Именно первосортный мат Салтыкова-Щедрина Ленин и ценил больше всего на свете, именно за этот мат он его, Салтыкова-Щедрина и уважал и как писателя, и как вице-губернатора, хотя всех остальных вице-губернаторов он боялся как черт ладана или как пьяный мужик городового с пудовыми кулачищами, потому как ежели такими кулаками он тебя вразумит, то забудешь не скоро.
Ленин так полюбил мат Салтыкова-Щедрина, что уже не мог без него, без этого мата, обходиться ни дня, ни минуты. Взобравшись на какую-либо трибуну, или просто в частной беседе, а тем паче, если возникал какой-нибудь спор (неважно о чем), Ленин старался на два-три обыкновенных слова навесить десяток матерных, забористых, трех- и более этажных.

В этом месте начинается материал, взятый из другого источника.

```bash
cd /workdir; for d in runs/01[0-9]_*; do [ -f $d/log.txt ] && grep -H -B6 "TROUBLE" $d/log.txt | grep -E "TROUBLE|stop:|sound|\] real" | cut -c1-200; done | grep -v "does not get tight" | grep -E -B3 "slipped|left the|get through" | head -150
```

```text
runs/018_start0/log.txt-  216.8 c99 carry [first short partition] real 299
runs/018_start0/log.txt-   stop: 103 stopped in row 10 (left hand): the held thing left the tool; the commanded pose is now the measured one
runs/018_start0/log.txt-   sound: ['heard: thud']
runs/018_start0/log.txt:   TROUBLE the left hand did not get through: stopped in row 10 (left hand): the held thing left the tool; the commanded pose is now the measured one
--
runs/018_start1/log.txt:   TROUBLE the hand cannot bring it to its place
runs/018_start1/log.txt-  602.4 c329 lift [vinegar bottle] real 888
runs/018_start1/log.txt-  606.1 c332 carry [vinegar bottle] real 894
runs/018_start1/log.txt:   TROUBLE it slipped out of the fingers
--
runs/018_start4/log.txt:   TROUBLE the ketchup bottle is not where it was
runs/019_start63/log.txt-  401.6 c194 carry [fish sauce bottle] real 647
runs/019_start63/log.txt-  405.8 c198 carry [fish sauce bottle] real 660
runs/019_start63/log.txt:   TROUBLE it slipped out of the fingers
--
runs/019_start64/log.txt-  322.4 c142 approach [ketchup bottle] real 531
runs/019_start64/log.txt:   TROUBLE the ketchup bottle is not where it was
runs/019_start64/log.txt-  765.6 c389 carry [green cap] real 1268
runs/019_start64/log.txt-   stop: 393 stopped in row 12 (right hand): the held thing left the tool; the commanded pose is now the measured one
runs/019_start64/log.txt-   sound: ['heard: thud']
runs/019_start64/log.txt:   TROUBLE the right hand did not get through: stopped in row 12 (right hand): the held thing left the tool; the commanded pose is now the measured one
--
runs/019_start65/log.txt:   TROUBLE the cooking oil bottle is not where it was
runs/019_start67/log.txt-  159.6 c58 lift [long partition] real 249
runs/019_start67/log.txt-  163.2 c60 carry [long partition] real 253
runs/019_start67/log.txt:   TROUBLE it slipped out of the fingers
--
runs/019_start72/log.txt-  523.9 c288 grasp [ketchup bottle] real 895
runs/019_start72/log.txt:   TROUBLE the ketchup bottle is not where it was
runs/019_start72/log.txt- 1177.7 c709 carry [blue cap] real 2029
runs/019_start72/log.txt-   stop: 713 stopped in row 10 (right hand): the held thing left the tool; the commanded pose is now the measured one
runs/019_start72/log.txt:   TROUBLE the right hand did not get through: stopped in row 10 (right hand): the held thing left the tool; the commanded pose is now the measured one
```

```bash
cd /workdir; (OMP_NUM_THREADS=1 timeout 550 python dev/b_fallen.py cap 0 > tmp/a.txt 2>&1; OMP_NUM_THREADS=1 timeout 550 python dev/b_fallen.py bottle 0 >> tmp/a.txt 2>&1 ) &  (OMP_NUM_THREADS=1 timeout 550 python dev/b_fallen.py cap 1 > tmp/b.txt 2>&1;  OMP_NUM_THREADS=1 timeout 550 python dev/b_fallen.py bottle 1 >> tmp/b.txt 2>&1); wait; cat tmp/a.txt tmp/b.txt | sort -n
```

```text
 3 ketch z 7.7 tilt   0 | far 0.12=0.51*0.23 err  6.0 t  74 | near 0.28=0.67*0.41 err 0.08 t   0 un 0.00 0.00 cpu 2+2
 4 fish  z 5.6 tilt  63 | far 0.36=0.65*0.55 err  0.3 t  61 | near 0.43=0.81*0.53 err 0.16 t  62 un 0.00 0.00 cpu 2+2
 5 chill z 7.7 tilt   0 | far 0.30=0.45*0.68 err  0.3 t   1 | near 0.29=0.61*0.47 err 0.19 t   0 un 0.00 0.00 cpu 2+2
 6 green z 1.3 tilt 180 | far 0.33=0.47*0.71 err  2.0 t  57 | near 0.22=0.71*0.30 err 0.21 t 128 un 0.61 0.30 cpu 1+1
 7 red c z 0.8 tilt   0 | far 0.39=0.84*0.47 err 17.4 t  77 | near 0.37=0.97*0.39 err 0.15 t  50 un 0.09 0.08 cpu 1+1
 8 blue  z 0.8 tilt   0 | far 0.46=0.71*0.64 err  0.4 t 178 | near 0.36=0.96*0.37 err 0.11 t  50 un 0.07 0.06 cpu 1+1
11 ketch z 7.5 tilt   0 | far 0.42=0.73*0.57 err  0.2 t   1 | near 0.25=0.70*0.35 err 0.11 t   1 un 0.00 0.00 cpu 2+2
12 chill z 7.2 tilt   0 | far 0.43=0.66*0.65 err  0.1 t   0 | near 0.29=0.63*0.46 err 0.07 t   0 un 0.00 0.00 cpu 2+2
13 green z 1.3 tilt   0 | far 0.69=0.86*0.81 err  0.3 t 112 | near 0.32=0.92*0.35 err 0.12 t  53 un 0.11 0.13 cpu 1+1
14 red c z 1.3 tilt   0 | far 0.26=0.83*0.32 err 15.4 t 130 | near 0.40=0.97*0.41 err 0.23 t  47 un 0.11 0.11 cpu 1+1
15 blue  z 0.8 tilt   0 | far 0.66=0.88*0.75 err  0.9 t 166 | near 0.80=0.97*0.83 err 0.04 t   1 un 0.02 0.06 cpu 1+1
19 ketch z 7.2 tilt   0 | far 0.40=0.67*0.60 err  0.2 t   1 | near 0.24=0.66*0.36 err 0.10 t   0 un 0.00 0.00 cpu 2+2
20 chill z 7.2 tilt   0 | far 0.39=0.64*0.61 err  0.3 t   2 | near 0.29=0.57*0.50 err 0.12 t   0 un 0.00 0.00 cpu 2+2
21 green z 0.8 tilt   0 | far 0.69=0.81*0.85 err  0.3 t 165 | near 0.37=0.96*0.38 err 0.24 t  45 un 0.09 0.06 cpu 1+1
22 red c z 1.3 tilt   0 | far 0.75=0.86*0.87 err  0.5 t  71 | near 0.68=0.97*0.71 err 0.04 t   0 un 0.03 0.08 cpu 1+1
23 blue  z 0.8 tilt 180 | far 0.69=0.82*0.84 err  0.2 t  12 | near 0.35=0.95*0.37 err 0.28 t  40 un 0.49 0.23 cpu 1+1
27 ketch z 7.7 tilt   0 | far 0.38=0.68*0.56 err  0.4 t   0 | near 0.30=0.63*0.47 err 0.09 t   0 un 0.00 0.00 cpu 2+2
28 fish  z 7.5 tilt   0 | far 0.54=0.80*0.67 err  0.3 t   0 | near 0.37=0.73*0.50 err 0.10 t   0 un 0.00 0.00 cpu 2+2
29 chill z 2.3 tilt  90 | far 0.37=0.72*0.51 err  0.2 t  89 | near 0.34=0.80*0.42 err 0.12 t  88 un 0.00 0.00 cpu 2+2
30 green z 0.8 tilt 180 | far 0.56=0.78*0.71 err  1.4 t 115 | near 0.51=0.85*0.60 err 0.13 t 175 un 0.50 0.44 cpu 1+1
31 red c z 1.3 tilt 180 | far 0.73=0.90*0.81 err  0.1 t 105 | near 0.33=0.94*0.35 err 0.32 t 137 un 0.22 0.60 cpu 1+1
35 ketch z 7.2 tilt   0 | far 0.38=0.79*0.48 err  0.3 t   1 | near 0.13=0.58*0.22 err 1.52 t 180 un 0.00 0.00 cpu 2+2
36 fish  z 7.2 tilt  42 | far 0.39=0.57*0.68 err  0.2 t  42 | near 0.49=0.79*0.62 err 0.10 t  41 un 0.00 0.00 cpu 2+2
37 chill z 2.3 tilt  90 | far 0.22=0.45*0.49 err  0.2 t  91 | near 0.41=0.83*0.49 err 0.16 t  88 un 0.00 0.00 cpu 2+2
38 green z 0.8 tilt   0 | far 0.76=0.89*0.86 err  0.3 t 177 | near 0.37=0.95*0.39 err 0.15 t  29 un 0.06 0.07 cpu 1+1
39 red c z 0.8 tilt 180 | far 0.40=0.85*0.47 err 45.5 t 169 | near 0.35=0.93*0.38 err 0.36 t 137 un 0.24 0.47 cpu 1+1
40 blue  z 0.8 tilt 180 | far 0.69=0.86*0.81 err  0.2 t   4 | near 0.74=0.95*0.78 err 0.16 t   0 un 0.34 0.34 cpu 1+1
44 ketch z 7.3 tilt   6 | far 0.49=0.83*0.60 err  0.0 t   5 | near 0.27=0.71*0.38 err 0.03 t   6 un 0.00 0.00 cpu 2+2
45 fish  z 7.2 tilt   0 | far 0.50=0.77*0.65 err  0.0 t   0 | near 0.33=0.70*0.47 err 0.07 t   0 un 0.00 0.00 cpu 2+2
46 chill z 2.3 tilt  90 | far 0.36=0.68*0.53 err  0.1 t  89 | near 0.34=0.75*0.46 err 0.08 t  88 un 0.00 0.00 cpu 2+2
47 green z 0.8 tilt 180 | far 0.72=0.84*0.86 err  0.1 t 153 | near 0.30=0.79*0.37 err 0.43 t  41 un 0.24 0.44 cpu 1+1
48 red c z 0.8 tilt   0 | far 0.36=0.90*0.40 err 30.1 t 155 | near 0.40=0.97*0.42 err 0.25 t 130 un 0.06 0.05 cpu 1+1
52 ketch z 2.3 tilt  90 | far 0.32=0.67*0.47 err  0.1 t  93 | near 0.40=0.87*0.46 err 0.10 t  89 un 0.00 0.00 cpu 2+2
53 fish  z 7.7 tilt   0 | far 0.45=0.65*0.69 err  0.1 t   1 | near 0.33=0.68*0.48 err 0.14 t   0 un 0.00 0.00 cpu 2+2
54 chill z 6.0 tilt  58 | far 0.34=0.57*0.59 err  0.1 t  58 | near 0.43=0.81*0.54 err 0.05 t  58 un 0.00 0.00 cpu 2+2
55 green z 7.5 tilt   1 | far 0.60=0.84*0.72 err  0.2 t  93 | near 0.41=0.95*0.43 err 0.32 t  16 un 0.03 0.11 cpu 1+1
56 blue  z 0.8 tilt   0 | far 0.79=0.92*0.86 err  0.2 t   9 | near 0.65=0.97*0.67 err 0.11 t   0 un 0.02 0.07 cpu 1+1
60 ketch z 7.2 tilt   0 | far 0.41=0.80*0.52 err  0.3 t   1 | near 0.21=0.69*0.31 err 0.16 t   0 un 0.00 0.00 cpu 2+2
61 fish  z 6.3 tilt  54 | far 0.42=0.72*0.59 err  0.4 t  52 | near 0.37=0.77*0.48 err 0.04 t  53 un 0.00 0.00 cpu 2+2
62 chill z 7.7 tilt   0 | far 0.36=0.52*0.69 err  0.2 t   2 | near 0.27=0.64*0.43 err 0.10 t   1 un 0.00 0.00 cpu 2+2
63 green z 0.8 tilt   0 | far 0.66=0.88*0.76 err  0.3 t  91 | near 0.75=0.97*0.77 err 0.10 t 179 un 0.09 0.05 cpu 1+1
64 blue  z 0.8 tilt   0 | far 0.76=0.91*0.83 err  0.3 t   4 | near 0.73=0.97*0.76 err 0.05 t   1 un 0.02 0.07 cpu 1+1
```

Он довольно сносно овладел словосочетаниями, ниспосланными в свое время свыше Салтыкову-Щедрину в нередкие минуты творческого экстаза, и матерился самозабвенно, с полной отдачей всех своих буйных сил, обычно увлекаясь так искренне и непосредственно, что уже не помнил, о чем хотел сказать, и не понимал, что говорил, и даже забывал поесть, через что и заработал легкий, но неприятный гастрит, о чем, впрочем, не сожалел, так как часто прилюдно величал себя публичным человеком, имея в виду не свои нелепые выступления перед публикой, которые у всех вызывали недоумение, а публичных женщин, то есть проституток, самого низшего разбора – до них он был превеликий охотник, если им не удавалось вовремя улизнуть от него с матросами Балтийского флота, благо флот этот базировался со всеми своими крейсерами, линкорами и эсминцами рядом с Петроградом, где Ленин и имел удовольствие упражняться в ораторском искусстве и бесцеремонно демонстрировать словесную прыть и неисправимые дефекты речи, а те, кому волей-неволей приходилось все это слышать, сравнивали Ленина с фонтаном Петродворца «Самсон, раздирающий пасть льва», недоброжелатели же называли приступы ленинского красноречия «фонтанирующим поносом» и «словоиспражнением» и даже грубо, но по-научному «словесным экскрементоизвержением».